Thursday, June 11, 2015

Sustainable Living---Food Sources

by Zoë Pearson 

I currently live in Seattle, Washington and have been recently looking for new ways to live a sustainable life style. So, I started thinking about food. As a means to chnage my diet, I created a locally grown sustaible menu which reduces my carbon footprint as well as supports local businesses.



Healthy & Sustainable Menu
Background
In 2008, the Seattle City Council passed the Local Food Action Plan which requires that state government officials follow new standards as a means to promote and improve regional food systems. Since then, the act is still in production, yet numerous policies and goals have been set in place. These include: coordinating food systems, working across departments with the Food Interdepartmental Team (IDT), updating land use codes to support urban agriculture, hiring food policy advisors, as well as making more city-owned land available for sustainable food production.

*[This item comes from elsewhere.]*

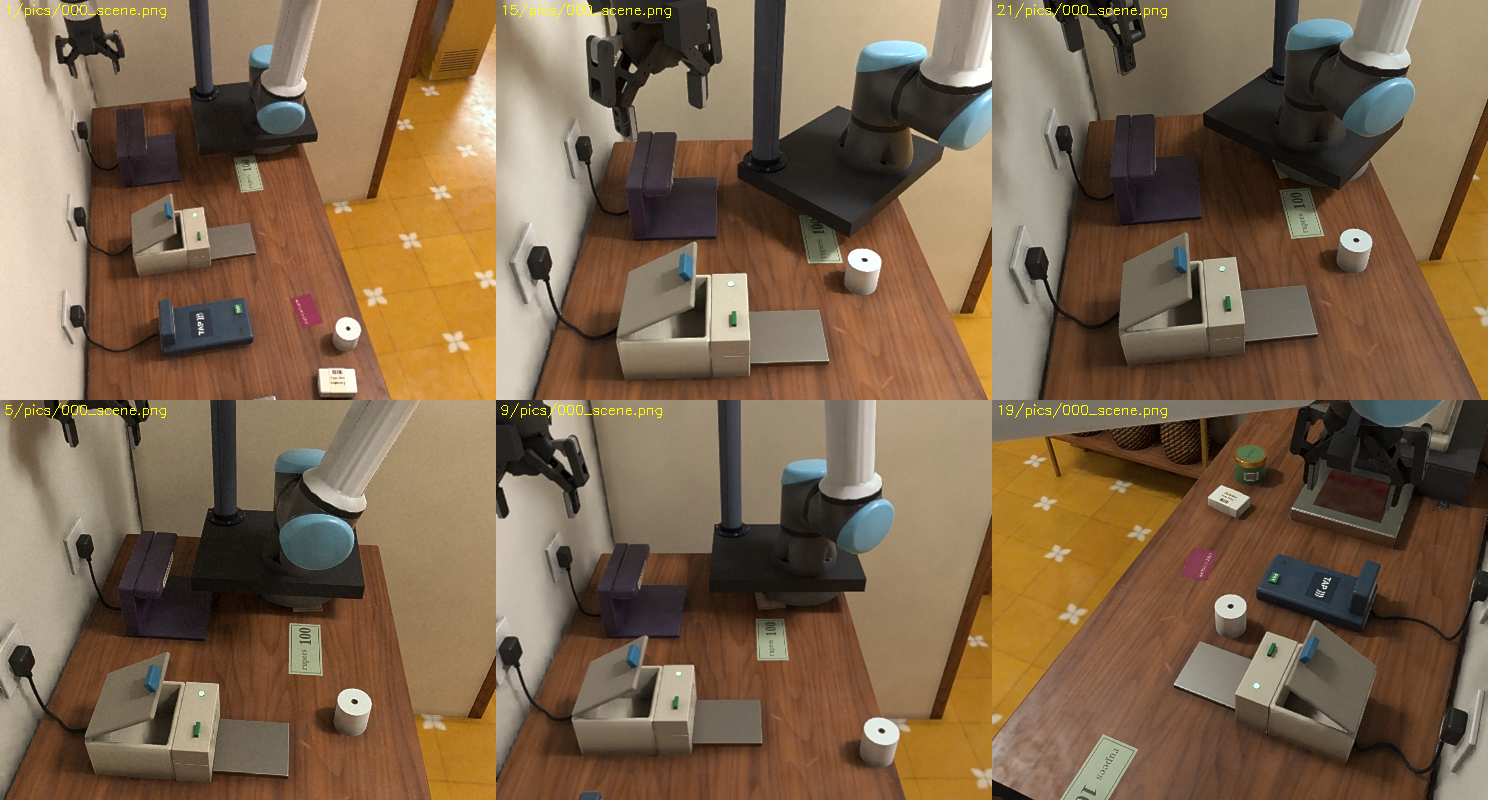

In terms of the Local Food Action Plan, there are currently four main goals outlined:
  1. All Seattle resident should have access to affordable, local, healthy and sustainable and culturally appropriate food.
  2. It should be easy to grow food for both personal use of business purposes.
  3. Businesses that grow local healthy, sustainable and green/organic food should thrive in Seattle and become the main food source.
  4. Food related waste needs to be prevented, reused and recycled in every way possible.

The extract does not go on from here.